Двери моего кабинета были для всех открыты – специальных часов приема не существовало. Если кто-то приезжал издалека и хотел поговорить со мной, я откладывал другие дела и принимал его. Единственный раз ко мне зашел человек, который ни о чем не просил, не говорил о своих трудностях. Это был директор кукольного театра из Свердловска. Он просто зашел меня поздравить. Тогда впервые было издано постановление о театрах. Речь в нем шла о снижении так называемой нормы спектаклей. Раньше получалось, что по нормам театры должны были в год показывать больше пятисот спектаклей. То есть в день нужно было играть чуть ли не по два спектакля. А в школьные каникулы и того больше. Выдержать такое безумное количество артист не может. Чиновники этого не осознавали, но я-то прекрасно понимал. Постановление дало возможность театрам вздохнуть.

Я старался помогать всем. Самое главное, нужно не стучать в дверь и просить заплатить артистам, нужно дверь открывать и спрашивать, почему этого не сделали. Пока же мы стоим в одном ряду с шахтерами, учеными, врачами. К сложностям профессиональным добавляются сложности финансовые.
Как-то ко мне обратился директор школы-интерната одаренных детей из Новосибирска. Он рассказал, как трудно им жить. На питание они получают рубль тридцать. Я обратился в правительство. В результате сумма была увеличена до трех пятидесяти. Тогда это было существенно. Считаю, что это одно из самых моих серьезных деяний; Наша заслуга и в том, что на культуру из бюджета выделили два процента. До сих пор ко мне приходят люди за советом и за помощью.

Убежден, что все культурные богатства, в том числе Большой театр, Консерватория, Третьяковская галерея, Музей изобразительных искусств имени Пушкина, находящиеся на территории России, дол­жны принадлежать именно России. Сейчас кажется странным, что это приходилось отстаивать.
Поначалу за меня срабатывало мое имя. Я звонил, а на другом конце провода слышал: «А, Юрий Мефодьевич, очень приятно. Сделаем...» Но бесконечно так продолжаться не могло. Необходим был Закон о культуре, а он так и не был принят.
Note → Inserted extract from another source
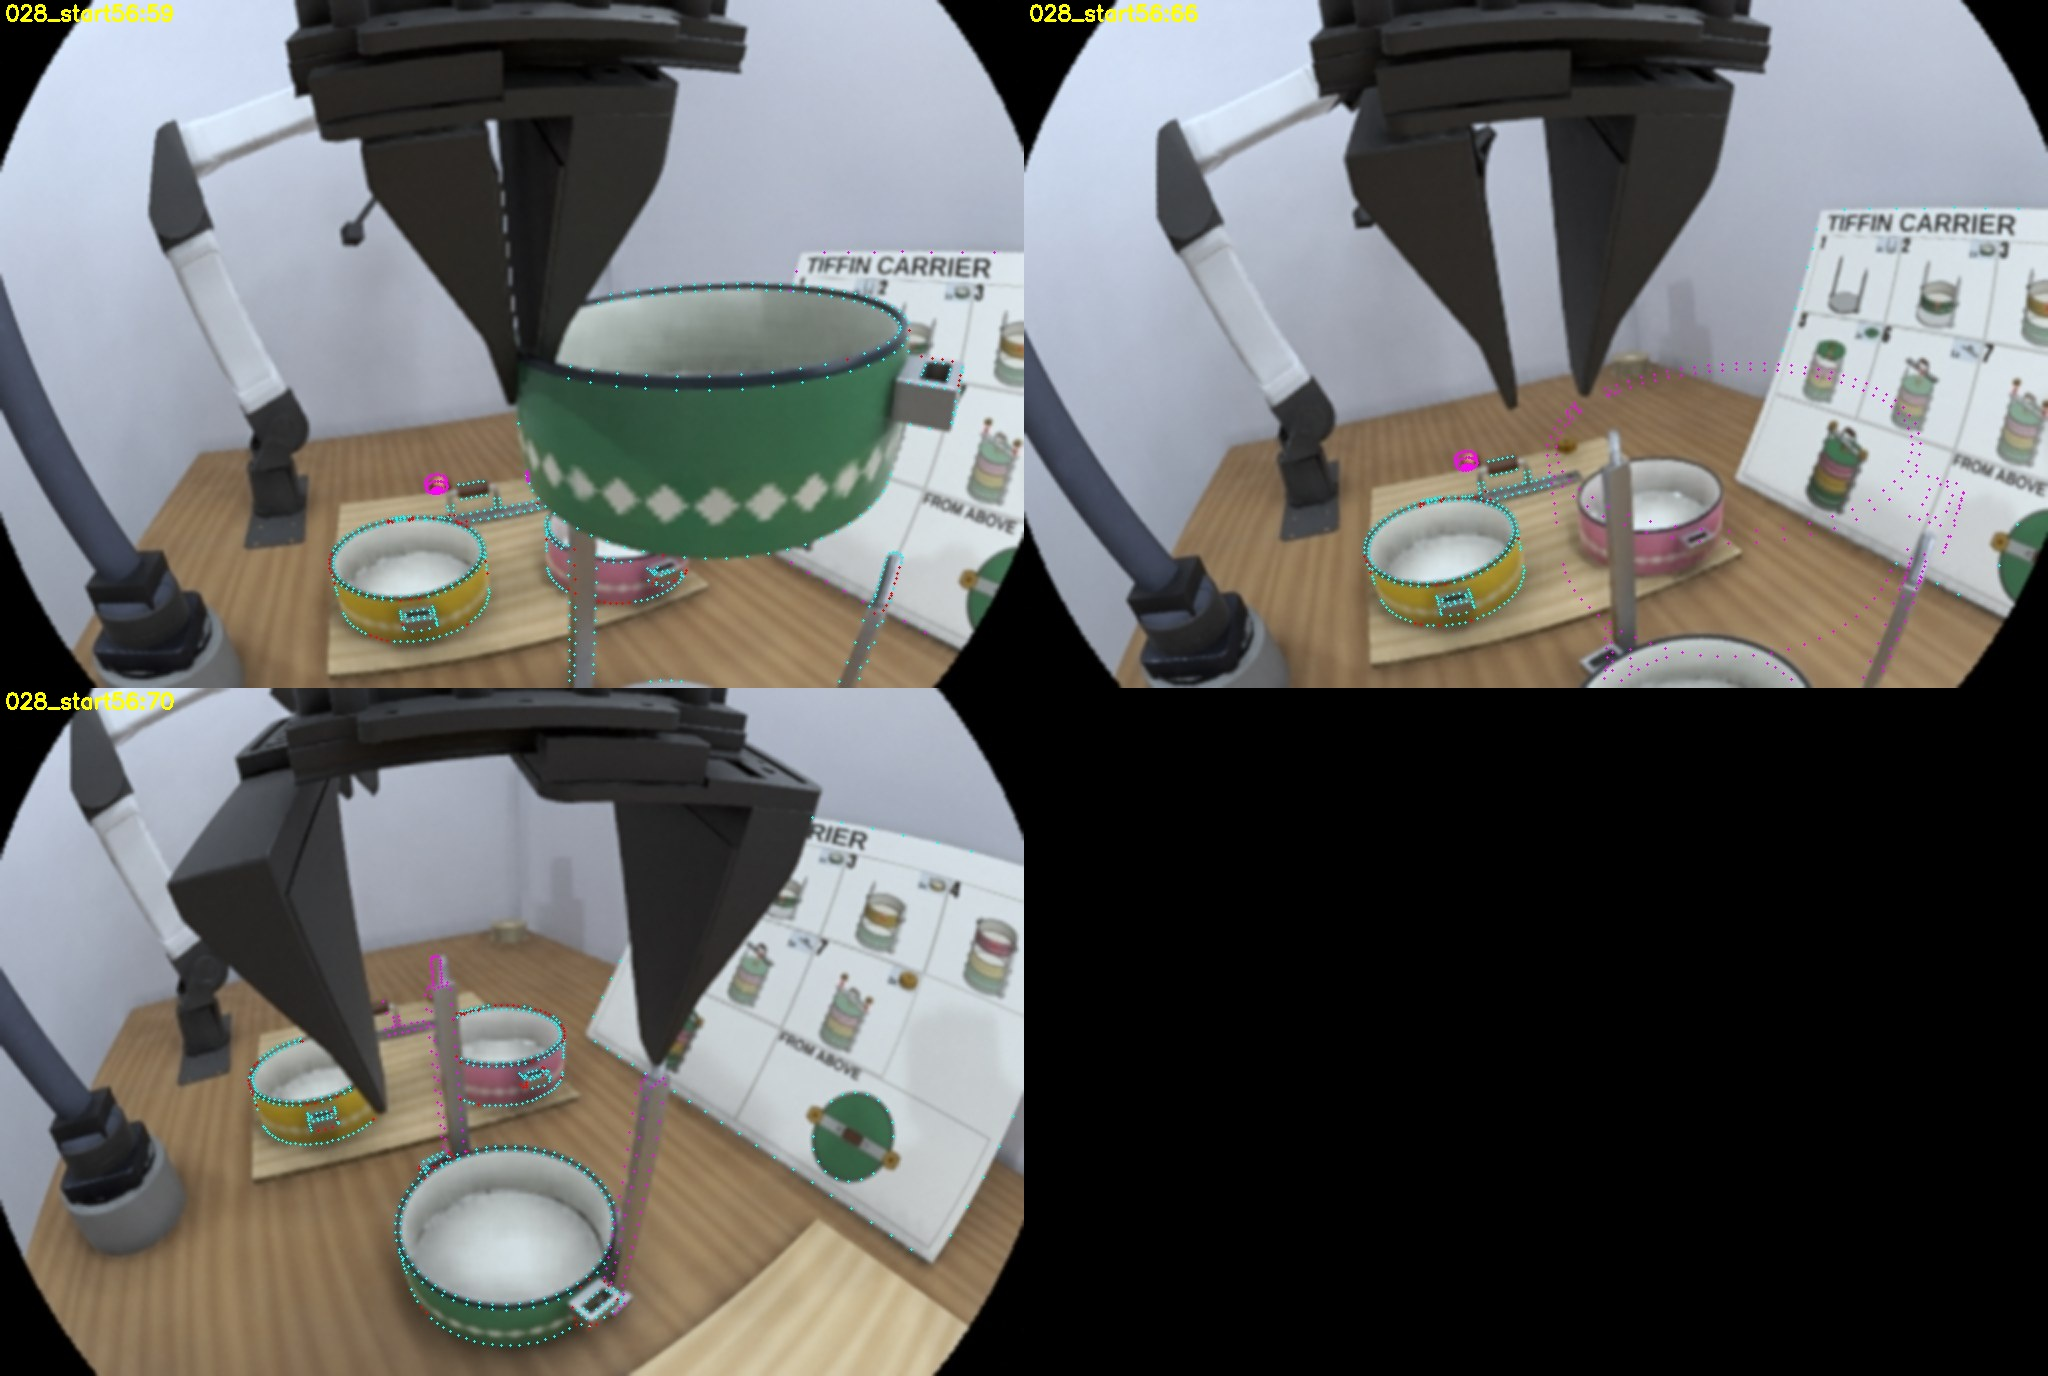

Я работал министром недолго, полтора года. Может, работал бы и больше, но Министерство культуры начал курировать Геннадий Бурбулис. Меня стали вызывать то с отчетами, то с докладами на депутатскую группу. Однажды пришел, и какой-то юрист стал задавать мне совершенно нелепые вопросы. Я – человек взрывной, встал и сказал: «До свиданья. Вы меня отрываете от работы». И ушел. Я понял, что-то затевается. Через несколько дней мы с женой ехали с госдачи в Архангельском на работу в Москву. Я – в министерство, она – в училище Щепкина. Мы уже были на Кутузовском проспекте, когда я по телефону получил телефонограмму о том, что готовится соединение Министерства культуры с Министерством по туризму. Я категорически возражал против этого. Я не против туризма, но считаю, что ни в коем случае нельзя соединять два этих министерства. Доказывал это на самом высоком уровне. Очевидно, я кому-то мешал, но выступить против меня в открытую и снять меня не решались. Как только я услышал о слиянии двух министерств, позвонил дочке в Архангельское и сказал ей, чтобы она собирала все вещи. Мы развернулись и поехали обратно. К нашему приезду дочка уже успела упаковать чемоданы. Мы погрузили в машину вещи, дочку, внучку, наших кошек и собак и поехали домой. Больше в министерство я не приходил. Вместе с Борисом Любимовым мы составили письмо президенту о моей отставке: «За время, истекшее после Вашего решения, я добросовестно, в меру сил и умения, исполнял свой долг. Но в сегодняшней ситуации оставаться министром теоретического министерства не считаю возможным». Его не подписывали два месяца, но никто меня никуда не вызывал. Никакого шума не было. Это утвердило меня в мысли, что я поступил правильно.